Şimdiki Başkan Enrique Pena Nieto büyük reform iddialarıyla başa gelmişti. Bazı önemli adımlar atmış olmasına rağmen sosyal adalet, güvenlik, yolsuzluk gibi ana sorunlara çözüm bulamadı. Petrol sektörünün özelleştirilmesi, eğitim gibi alanlarda güya yaptığı reformlar da sonuçsuz kaldı. Nieto deneyi reform diye bir takım liberal / kapitalist reçeteleri ısıtıp ısıtıp yeniden masaya getirmenin karın doyurmadığını, sorunları çözmediğini gösterdi.

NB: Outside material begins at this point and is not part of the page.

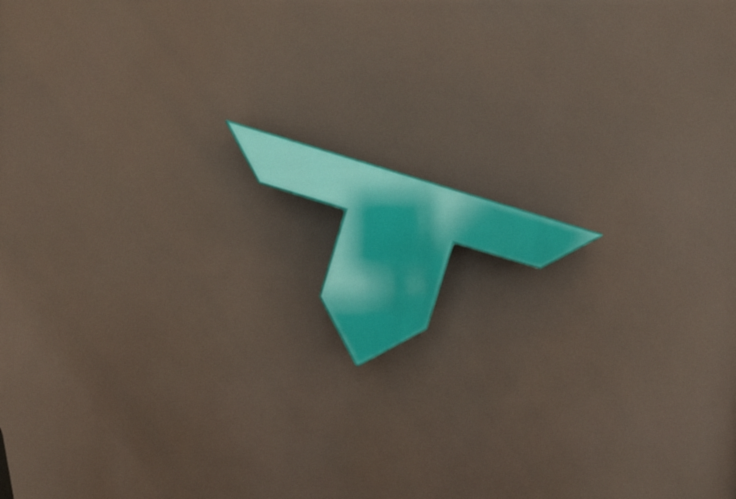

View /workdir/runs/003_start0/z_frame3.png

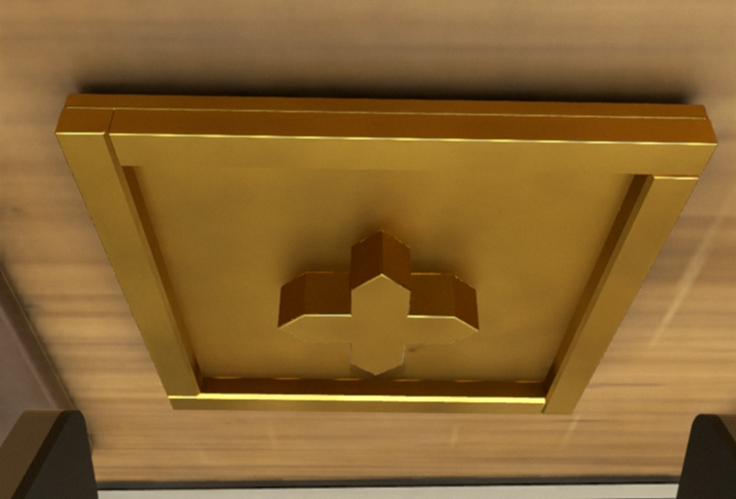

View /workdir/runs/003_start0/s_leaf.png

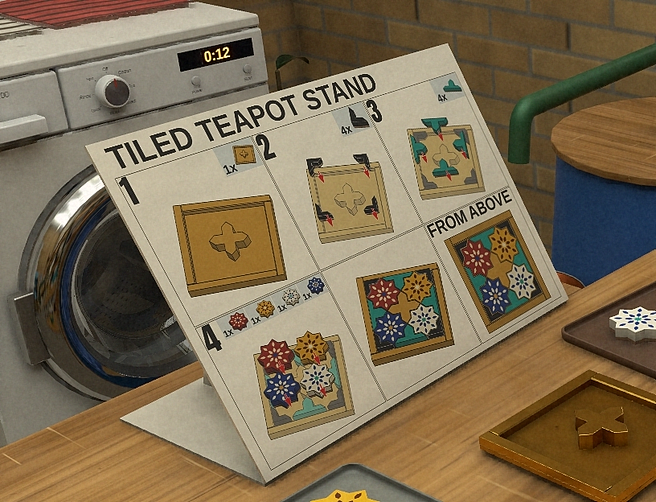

Solcu - liberallere (!) kıssadan hisse!
Elbette, bu seçimlerde etkili diğer bir faktör de Trump’ın ABD’si ile ilişkiler oldu. Obrador halkın gururunu okşayan bir milli duruş vaadiyle inandırıcı oldu. Nieto ise bu konuda inandırıcılığını Trump’u daha ABD başkanlık seçimleri aşamasında Meksika’ya davet etmiş olmakla çoktan yitirmişti. Liberal Anaya’nın ise yapısı gereği ABD’ye kafa tutacak bir lider görünümü vermesi zaten çok güçtü.
Obrador’a genellikle kapitalist çevreler sol popülist diyorlar. Hele Meksika’nın işveren örgütlerine kafa tutması sermaye sınıfının hiç hoşuna gitmedi. Obrador’un icraatını yakından izleyeceklerini, bir zamanlar bizde Ecevit’e yapıldığı gibi sert davranışlara başvuracaklarını tahmin etmek güç değil.
Perulu Nobel ödüllü romancı ve liberal siyasetçi (cumhurbaşkanı adayı da olmuştu) Mario Vargas Llosa, Meksika seçimlerine de kayıtsız kalmamış, Obrador kazanırsa Meksika’nın Venezuela’ya benzeyeceğini öne sürmüştür. Göreceğiz. Ancak Obrador’un başarısı küresel düzeyde sol için büyük bir kazanç olacaktır. Bir bakıma Obrador’un yarattığı umut Meksika’nın sınırlarını aşmaktadır.
Obrador’un önünde altı yıl bulunmaktadır. Meksika’da anayasa gereği bir kişi ancak bir kez cumhurbaşkanlığı yapabilir. Bunun nedeni tarihseldir. Ondokuzuncu yüzyıl sonuna doğru cumhurbaşkanı seçilen Porfirio Diaz, ardarda birkaç seçim kazanmış, reformcu olarak ortaya çıkmış iken zamanla seçilmiş bir diktatöre dönüşmüş, koltuğunu bir türlü bırakmamış, sonunda ülkede iç savaş çıkmış, bizim Zapata dolayısıyla bildiğimiz Meksika devrimi oluşmuştur. 1917 anayasasına bir kişinin bir kezden fazla cumhurbaşkanlığı yapamayacağı hükmü konulmuştur. Bu hükmü Meksika’da kimse tartışmaz.
Meksika seçimleriyle ilgili olarak yukarıda çizdiğim tabloya Türkiye ile karşılaştırarak bakıp gerekli dersleri çıkarabilirsiniz.